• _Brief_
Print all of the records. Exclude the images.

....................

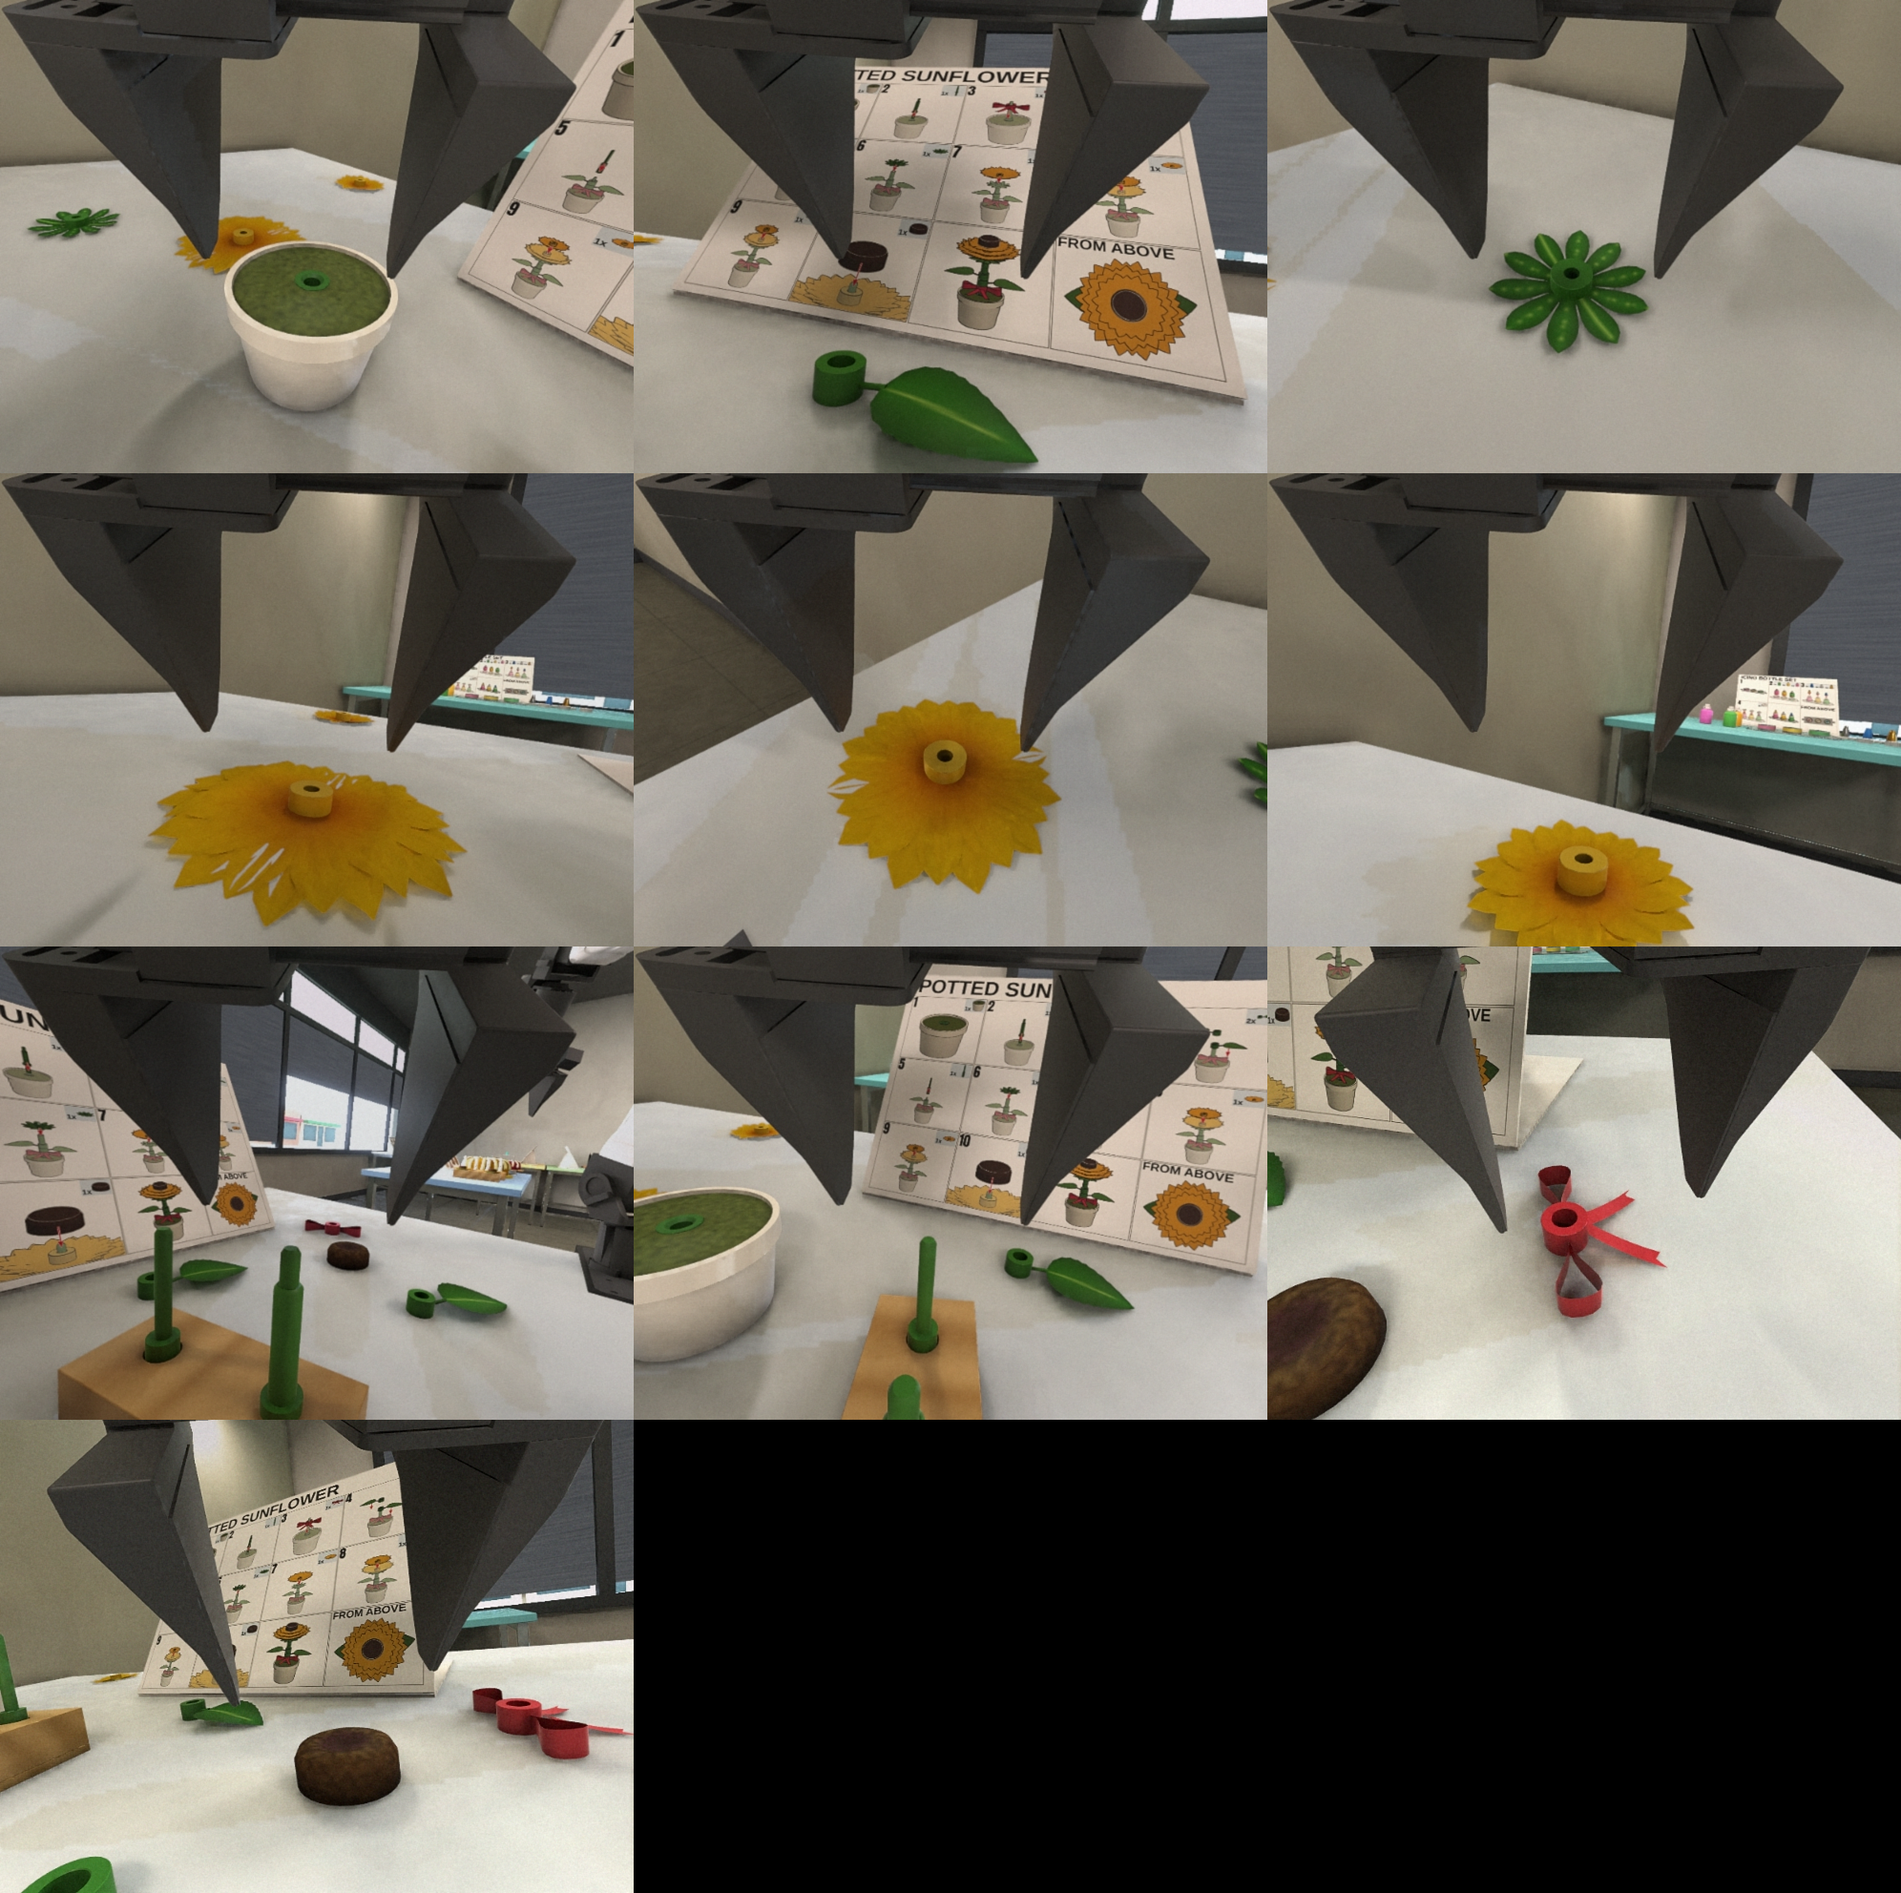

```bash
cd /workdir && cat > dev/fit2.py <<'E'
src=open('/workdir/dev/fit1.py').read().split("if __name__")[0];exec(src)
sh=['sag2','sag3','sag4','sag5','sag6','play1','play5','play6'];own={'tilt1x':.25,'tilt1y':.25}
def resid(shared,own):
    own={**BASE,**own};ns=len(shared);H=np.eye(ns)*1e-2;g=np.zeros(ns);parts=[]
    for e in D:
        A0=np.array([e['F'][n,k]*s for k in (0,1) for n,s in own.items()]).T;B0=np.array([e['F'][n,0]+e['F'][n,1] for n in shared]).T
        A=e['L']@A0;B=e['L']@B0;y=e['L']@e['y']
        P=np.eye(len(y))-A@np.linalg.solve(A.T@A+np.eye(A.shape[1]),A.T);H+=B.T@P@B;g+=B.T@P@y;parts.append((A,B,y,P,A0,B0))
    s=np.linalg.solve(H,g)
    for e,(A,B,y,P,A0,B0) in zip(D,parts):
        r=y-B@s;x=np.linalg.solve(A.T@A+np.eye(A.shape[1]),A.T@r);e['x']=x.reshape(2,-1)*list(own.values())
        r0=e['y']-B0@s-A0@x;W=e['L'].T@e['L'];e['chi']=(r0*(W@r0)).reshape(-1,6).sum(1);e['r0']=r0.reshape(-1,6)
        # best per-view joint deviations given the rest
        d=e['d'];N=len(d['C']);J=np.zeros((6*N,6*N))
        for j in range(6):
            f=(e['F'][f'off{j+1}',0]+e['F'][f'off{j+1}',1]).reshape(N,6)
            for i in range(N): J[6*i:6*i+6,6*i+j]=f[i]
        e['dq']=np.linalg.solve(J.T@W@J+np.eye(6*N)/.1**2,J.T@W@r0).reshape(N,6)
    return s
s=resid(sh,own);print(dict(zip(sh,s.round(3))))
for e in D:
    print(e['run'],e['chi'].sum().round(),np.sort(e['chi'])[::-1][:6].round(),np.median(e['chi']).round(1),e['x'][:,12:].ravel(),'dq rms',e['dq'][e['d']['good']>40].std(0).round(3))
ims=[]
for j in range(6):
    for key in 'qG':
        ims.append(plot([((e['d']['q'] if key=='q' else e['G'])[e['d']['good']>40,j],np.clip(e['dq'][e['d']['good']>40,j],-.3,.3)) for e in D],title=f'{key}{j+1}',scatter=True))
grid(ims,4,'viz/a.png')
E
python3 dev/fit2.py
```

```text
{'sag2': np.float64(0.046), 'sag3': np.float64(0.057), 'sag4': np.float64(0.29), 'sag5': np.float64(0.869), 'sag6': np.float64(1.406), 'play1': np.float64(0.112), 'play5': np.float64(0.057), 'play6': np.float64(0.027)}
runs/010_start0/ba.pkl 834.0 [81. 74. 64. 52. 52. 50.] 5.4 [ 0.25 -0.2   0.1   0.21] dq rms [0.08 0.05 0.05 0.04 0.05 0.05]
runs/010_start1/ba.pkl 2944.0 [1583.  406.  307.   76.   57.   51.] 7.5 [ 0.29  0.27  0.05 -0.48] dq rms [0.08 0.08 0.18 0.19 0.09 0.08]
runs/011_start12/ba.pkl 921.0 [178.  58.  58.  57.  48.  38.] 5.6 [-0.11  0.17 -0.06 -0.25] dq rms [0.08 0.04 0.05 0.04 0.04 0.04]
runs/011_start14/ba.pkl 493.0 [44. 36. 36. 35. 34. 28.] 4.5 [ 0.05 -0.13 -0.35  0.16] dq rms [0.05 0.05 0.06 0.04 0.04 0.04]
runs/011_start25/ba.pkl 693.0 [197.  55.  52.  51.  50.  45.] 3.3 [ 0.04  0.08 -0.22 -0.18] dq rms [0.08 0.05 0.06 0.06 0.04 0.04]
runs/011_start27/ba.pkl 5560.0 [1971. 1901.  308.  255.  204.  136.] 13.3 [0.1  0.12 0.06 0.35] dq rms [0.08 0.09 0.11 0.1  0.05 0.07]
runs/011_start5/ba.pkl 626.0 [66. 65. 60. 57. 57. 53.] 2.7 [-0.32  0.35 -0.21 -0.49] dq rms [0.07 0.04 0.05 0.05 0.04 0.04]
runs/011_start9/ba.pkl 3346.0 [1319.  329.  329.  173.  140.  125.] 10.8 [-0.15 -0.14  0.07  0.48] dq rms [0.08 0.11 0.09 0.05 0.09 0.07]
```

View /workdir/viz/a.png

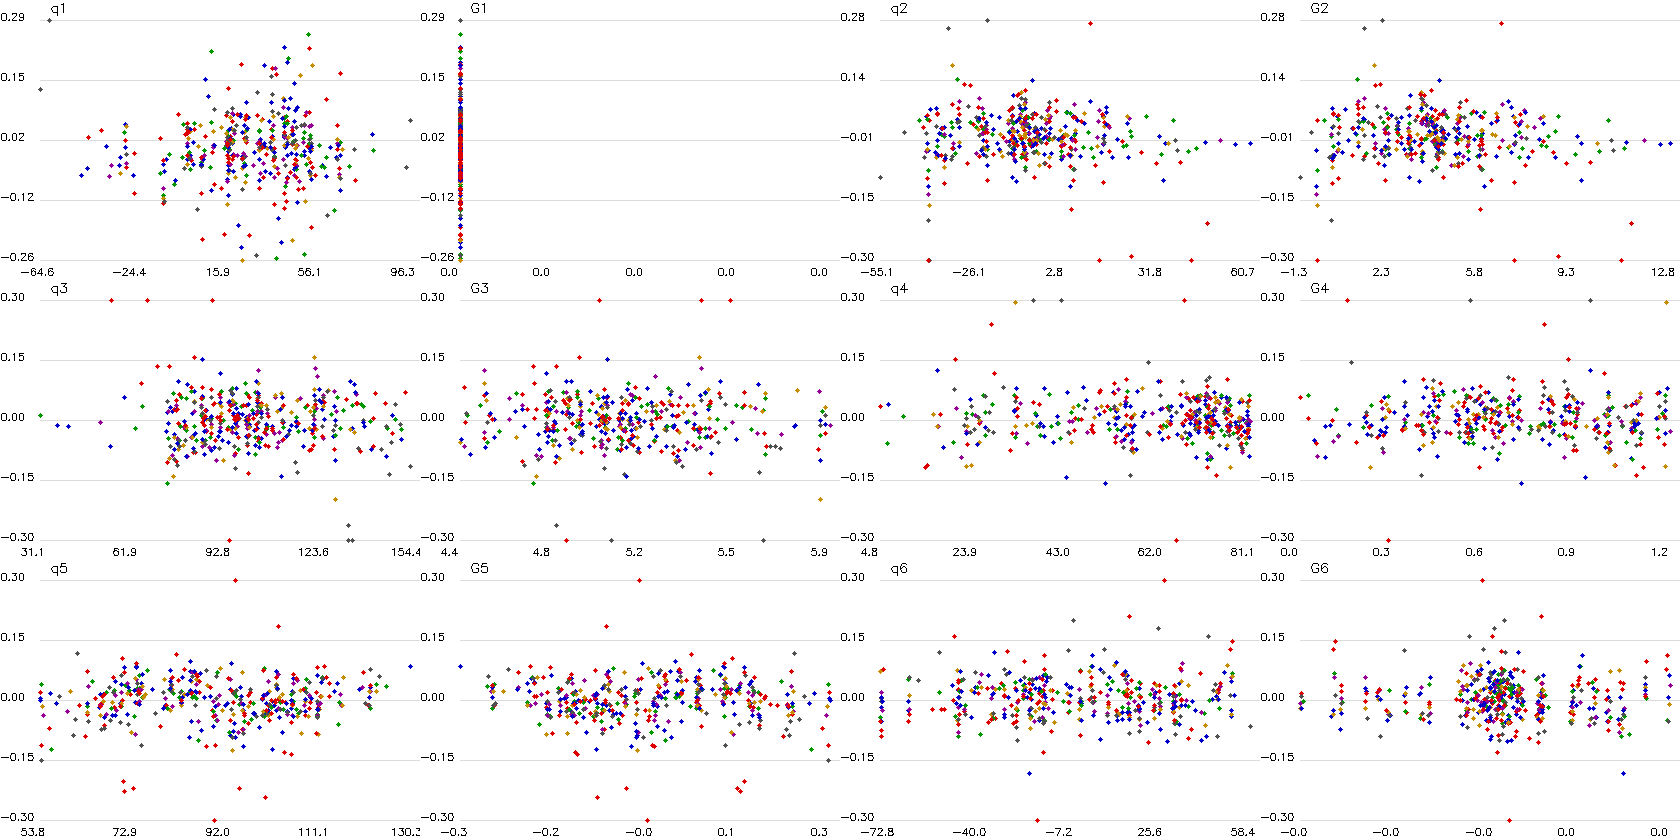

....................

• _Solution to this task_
```bash
cd /workdir && cat > dev/fit2.py <<'E'
src=open('/workdir/dev/fit1.py').read().split("if __name__")[0];exec(src)
sh=['sag2','sag3','sag4','sag5','sag6','play1','play5','play6'];own={'tilt1x':.25,'tilt1y':.25}
def resid(shared,own):
    own={**BASE,**own};ns=len(shared);H=np.eye(ns)*1e-2;g=np.zeros(ns);parts=[]
    for e in D:
        A0=np.array([e['F'][n,k]*s for k in (0,1) for n,s in own.items()]).T;B0=np.array([e['F'][n,0]+e['F'][n,1] for n in shared]).T
        A=e['L']@A0;B=e['L']@B0;y=e['L']@e['y']
        P=np.eye(len(y))-A@np.linalg.solve(A.T@A+np.eye(A.shape[1]),A.T);H+=B.T@P@B;g+=B.T@P@y;parts.append((A,B,y,P,A0,B0))
    s=np.linalg.solve(H,g)
    for e,(A,B,y,P,A0,B0) in zip(D,parts):
        r=y-B@s;x=np.linalg.solve(A.T@A+np.eye(A.shape[1]),A.T@r);e['x']=x.reshape(2,-1)*list(own.values())
        r0=e['y']-B0@s-A0@x;W=e['L'].T@e['L'];e['chi']=(r0*(W@r0)).reshape(-1,6).sum(1);e['r0']=r0.reshape(-1,6)
        # best per-view joint deviations given the rest
        d=e['d'];N=len(d['C']);J=np.zeros((6*N,6*N))
        for j in range(6):
            f=(e['F'][f'off{j+1}',0]+e['F'][f'off{j+1}',1]).reshape(N,6)
            for i in range(N): J[6*i:6*i+6,6*i+j]=f[i]
        e['dq']=np.linalg.solve(J.T@W@J+np.eye(6*N)/.1**2,J.T@W@r0).reshape(N,6)
    return s
s=resid(sh,own);print(dict(zip(sh,s.round(3))))
for e in D:
    print(e['run'],e['chi'].sum().round(),np.sort(e['chi'])[::-1][:6].round(),np.median(e['chi']).round(1),e['x'][:,12:].ravel(),'dq rms',e['dq'][e['d']['good']>40].std(0).round(3))
ims=[]
for j in range(6):
    for key in 'qG':
        ims.append(plot([((e['d']['q'] if key=='q' else e['G'])[e['d']['good']>40,j],np.clip(e['dq'][e['d']['good']>40,j],-.3,.3)) for e in D],title=f'{key}{j+1}',scatter=True))
grid(ims,4,'viz/a.png')
E
python3 dev/fit2.py
```

```text
{'sag2': np.float64(0.046), 'sag3': np.float64(0.057), 'sag4': np.float64(0.29), 'sag5': np.float64(0.869), 'sag6': np.float64(1.406), 'play1': np.float64(0.112), 'play5': np.float64(0.057), 'play6': np.float64(0.027)}
runs/010_start0/ba.pkl 834.0 [81. 74. 64. 52. 52. 50.] 5.4 [ 0.25 -0.2   0.1   0.21] dq rms [0.08 0.05 0.05 0.04 0.05 0.05]
runs/010_start1/ba.pkl 2944.0 [1583.  406.  307.   76.   57.   51.] 7.5 [ 0.29  0.27  0.05 -0.48] dq rms [0.08 0.08 0.18 0.19 0.09 0.08]
runs/011_start12/ba.pkl 921.0 [178.  58.  58.  57.  48.  38.] 5.6 [-0.11  0.17 -0.06 -0.25] dq rms [0.08 0.04 0.05 0.04 0.04 0.04]
runs/011_start14/ba.pkl 493.0 [44. 36. 36. 35. 34. 28.] 4.5 [ 0.05 -0.13 -0.35  0.16] dq rms [0.05 0.05 0.06 0.04 0.04 0.04]
runs/011_start25/ba.pkl 693.0 [197.  55.  52.  51.  50.  45.] 3.3 [ 0.04  0.08 -0.22 -0.18] dq rms [0.08 0.05 0.06 0.06 0.04 0.04]
runs/011_start27/ba.pkl 5560.0 [1971. 1901.  308.  255.  204.  136.] 13.3 [0.1  0.12 0.06 0.35] dq rms [0.08 0.09 0.11 0.1  0.05 0.07]
runs/011_start5/ba.pkl 626.0 [66. 65. 60. 57. 57. 53.] 2.7 [-0.32  0.35 -0.21 -0.49] dq rms [0.07 0.04 0.05 0.05 0.04 0.04]
runs/011_start9/ba.pkl 3346.0 [1319.  329.  329.  173.  140.  125.] 10.8 [-0.15 -0.14  0.07  0.48] dq rms [0.08 0.11 0.09 0.05 0.09 0.07]
```

View /workdir/viz/a.png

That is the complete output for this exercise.